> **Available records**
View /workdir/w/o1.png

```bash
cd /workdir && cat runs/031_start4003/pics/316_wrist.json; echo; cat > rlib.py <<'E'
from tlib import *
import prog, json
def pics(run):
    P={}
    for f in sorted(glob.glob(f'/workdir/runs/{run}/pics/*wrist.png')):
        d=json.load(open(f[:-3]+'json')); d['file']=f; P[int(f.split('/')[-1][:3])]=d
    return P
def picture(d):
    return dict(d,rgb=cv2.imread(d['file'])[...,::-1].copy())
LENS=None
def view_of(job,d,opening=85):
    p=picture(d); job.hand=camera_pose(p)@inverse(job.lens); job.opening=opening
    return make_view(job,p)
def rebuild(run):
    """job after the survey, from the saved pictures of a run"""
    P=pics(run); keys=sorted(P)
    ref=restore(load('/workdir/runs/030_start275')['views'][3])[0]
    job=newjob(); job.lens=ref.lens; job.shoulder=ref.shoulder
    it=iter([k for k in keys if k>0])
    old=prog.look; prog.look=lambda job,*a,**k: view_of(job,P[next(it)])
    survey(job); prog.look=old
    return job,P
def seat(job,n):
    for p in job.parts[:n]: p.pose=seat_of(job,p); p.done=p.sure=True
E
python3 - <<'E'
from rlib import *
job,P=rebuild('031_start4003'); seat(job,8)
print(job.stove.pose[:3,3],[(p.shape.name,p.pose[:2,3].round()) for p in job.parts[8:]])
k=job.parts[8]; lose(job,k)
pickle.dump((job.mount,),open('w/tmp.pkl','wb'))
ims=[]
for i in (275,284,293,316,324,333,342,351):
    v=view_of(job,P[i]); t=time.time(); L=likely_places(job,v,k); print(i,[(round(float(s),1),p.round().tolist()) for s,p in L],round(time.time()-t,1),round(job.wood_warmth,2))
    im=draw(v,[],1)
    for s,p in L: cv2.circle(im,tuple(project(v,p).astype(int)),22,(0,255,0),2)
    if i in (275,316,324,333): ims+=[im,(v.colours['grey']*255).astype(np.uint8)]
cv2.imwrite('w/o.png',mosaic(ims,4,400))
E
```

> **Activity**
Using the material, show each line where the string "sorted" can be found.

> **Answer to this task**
    for f in sorted(glob.glob(f'/workdir/runs/{run}/pics/*wrist.png')):
    P=pics(run); keys=sorted(P)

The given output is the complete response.